El error aquí es que el niño obtiene una pregunta para lo que debería ser una orden porque, si quiero que mi hijo se ponga los zapatos, ¿por qué formulo una pregunta que le da la opción a responder «no»?
Una situación así podría prolongarse indefinidamente con nuevas preguntas como «¿por qué no te has puesto los zapatos todavía?» (el niño se centrará en las justificaciones), «¿cuántas veces tengo que pedirte que te pongas los zapatos?» (el niño pensará en el número de veces), «¿por qué te has puesto a jugar con la cuerda si tenemos que salir al cole?» (el niño sufrirá un cortocircuito).
En la comunicación en la que una persona se encuentra en posición de autoridad y busca un solo resultado, las preguntas con opciones confunden al oyente, aunque intentemos ser con ellas agradables. Si quieres que alguien haga algo ¡sé preciso! No es incompatible con ser amable… Por ejemplo, podrías decir:
«Ponte los zapatos, por favor, que salimos ya para el colegio».
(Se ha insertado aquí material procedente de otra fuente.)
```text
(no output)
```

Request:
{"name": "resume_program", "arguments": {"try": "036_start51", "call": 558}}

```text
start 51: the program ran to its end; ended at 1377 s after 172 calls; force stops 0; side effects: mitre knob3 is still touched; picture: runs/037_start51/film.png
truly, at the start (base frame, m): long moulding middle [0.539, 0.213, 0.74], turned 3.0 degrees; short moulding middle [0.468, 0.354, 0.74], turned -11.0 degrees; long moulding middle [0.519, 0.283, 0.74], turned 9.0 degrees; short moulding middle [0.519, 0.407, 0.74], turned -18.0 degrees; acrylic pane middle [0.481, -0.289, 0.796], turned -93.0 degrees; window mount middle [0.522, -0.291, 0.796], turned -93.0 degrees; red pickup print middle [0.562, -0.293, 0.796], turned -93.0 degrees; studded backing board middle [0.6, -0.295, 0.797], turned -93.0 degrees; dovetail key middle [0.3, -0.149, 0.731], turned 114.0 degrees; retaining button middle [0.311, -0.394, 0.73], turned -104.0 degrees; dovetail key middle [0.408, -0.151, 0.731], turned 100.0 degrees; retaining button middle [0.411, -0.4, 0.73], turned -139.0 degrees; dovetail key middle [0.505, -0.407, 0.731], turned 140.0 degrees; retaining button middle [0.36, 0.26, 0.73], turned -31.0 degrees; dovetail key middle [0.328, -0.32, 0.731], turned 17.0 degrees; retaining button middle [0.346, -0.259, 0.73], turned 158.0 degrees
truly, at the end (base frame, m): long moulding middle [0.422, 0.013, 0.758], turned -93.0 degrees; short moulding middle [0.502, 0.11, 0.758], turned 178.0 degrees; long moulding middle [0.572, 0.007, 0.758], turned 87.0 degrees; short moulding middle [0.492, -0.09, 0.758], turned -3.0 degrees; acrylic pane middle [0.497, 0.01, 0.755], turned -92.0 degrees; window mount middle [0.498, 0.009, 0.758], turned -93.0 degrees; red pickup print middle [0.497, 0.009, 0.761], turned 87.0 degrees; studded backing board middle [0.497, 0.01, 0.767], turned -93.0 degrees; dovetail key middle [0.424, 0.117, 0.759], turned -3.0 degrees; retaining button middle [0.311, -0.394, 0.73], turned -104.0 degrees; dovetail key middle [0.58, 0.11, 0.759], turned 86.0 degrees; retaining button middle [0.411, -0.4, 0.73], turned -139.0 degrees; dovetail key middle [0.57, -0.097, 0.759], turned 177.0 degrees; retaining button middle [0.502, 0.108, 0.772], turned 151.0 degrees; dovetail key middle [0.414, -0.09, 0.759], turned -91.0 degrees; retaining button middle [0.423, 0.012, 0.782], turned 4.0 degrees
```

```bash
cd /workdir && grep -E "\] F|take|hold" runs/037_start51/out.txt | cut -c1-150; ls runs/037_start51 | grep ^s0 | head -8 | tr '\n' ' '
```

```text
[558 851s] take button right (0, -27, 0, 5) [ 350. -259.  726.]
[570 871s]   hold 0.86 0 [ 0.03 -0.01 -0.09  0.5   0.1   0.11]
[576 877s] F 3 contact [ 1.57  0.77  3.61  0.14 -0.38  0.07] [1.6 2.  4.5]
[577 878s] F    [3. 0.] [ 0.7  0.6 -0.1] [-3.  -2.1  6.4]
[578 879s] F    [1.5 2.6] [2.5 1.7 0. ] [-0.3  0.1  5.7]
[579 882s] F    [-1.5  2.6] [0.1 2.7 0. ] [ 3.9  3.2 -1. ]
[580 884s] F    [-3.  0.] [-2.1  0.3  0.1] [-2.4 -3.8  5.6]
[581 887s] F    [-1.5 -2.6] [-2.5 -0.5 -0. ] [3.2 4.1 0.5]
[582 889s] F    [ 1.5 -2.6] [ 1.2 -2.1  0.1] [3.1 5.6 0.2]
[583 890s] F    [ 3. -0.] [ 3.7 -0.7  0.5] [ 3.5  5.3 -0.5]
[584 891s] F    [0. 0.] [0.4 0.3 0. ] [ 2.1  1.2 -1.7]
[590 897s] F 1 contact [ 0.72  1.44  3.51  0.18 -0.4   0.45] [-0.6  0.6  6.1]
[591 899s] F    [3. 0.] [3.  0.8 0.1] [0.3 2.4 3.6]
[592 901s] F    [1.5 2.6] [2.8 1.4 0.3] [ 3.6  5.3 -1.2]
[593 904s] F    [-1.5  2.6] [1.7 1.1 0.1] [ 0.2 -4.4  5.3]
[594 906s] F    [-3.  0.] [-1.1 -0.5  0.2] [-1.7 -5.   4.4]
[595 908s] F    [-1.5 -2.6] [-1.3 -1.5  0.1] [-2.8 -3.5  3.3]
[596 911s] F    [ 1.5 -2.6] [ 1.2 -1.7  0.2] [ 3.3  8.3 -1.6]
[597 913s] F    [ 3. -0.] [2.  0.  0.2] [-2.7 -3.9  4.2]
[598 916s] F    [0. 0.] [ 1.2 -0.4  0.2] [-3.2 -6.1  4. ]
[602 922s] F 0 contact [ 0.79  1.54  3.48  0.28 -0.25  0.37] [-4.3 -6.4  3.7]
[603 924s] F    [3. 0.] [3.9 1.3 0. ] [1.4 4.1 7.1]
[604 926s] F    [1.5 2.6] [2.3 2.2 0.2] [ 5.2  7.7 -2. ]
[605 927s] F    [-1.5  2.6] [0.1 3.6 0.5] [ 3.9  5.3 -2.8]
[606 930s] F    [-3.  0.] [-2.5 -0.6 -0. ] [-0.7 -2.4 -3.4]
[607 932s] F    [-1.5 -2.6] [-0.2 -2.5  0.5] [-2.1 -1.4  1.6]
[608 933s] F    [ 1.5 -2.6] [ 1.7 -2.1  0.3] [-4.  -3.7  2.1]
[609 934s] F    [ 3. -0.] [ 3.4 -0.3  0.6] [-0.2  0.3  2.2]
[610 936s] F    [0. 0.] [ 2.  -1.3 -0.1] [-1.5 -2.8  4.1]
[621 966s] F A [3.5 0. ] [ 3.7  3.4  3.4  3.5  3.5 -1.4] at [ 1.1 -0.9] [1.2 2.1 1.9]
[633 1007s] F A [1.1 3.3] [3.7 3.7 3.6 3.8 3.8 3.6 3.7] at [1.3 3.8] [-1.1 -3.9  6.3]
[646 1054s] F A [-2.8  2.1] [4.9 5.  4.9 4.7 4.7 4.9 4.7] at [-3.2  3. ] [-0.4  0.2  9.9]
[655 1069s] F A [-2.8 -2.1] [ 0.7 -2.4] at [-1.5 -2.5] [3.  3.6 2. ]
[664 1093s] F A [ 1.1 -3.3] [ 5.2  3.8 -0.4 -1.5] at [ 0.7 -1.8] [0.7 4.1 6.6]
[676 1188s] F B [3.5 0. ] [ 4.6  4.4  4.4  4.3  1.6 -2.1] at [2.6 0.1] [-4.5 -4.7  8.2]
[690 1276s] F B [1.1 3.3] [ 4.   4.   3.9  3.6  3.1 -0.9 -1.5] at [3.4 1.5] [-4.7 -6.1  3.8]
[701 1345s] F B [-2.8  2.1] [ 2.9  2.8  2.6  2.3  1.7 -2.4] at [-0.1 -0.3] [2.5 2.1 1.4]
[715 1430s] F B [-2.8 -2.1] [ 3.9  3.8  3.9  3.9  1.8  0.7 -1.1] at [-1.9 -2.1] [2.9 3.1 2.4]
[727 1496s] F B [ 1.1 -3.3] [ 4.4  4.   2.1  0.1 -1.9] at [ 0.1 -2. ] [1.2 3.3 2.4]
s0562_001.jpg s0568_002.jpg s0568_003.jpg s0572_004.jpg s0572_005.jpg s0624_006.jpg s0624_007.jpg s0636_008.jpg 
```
Y, si obtienes un «no» de forma recurrente, también podrías optar por utilizar una presuposición como la que te indicaba en la tabla superior, lo cual debería funcionar, al menos hasta que se hagan adolescentes 😉.
Si quieres obtener mejores resultados, ante todo evita frustrarte, elevar el tono de voz y gritar. Un tono violento reiterado podría ser todo lo que necesitan para convertirse en analfabetos relacionales.